I don’t like any of these rules very much in actual play, but not for game balance reasons. Sure, an insta-kill on 1 in 400 attacks adds wackiness and mitigates against PC survivability, and confirming crits only helps in bizarre corner cases where goblins crit on 100% of hits against dragons. The reason I don’t like them, though, is because they add anticlimax rolls.

In the “crit to kill” variant: You crit! Roll another d20. On a 1-19: Oh well, at least I got a crit. With the confirming a crit rule: I rolled a 20, but failed on the confirmation roll! Oh well, my crit didn’t happen.

4e’s solution was to have a crit always do max damage, and then throw some extra damage dice into the mix. That was not a bad solution: the extra dice always felt like bonus damage, even if you rolled poorly.

I COULD imagine bringing back the “crit to kill” rule in a modified form.

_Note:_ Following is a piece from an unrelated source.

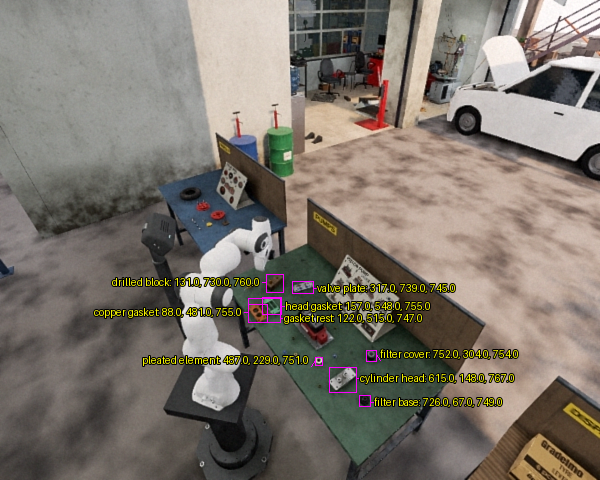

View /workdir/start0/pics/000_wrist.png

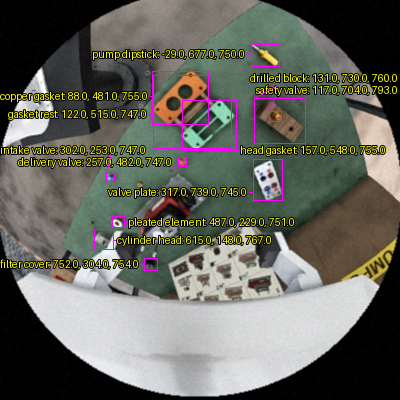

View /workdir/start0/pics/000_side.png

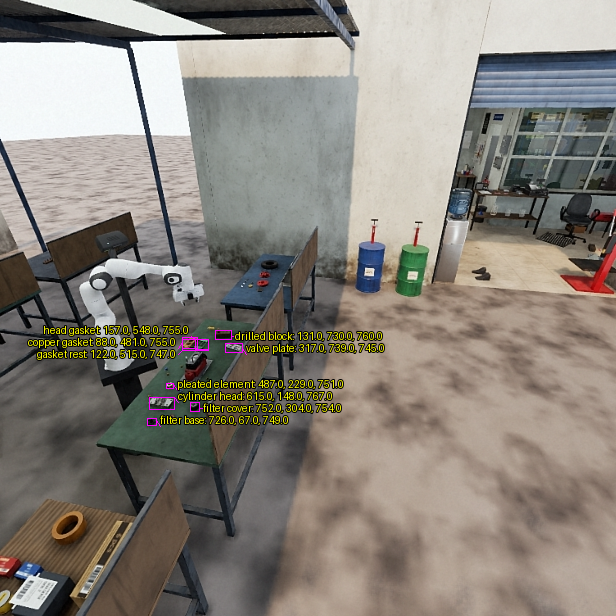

Recently, I’ve experimented with rolling d20s (and even d100s!) for special-effect damage. It’s fun! In my proposed variant, when you roll a crit, you don’t double or max your damage; you throw in a d20 along with all your other damage dice. If that die rolls a 20, you insta-kill. Otherwise, it just adds its damage to your hit (an average of 10 extra damage).

If the 1-in-400 chance of an insta-kill is too silly for you, you could instead make it an exploding d20 roll: on a crit-die roll of 20, you add 20 damage and roll again. Against all but high-level opponents, it will come to the same thing. However, this tweak gives 20th-level fighters some protection against 400 goblin archers.

5e skills suggestion

Monday, November 26th, 2012

In my Mearls D&D game in the sidebar, I’ve been ignoring skills: when someone calls for a Bluff check, I simply make a Charisma check. Since I started playtesting 5e, this has become my favorite way to run a D&D game: the +1 to +4 attribute bonus lends enough weight to a roll without an additional skill bonus.

However, if people want a skill system, you have to have skill bonuses.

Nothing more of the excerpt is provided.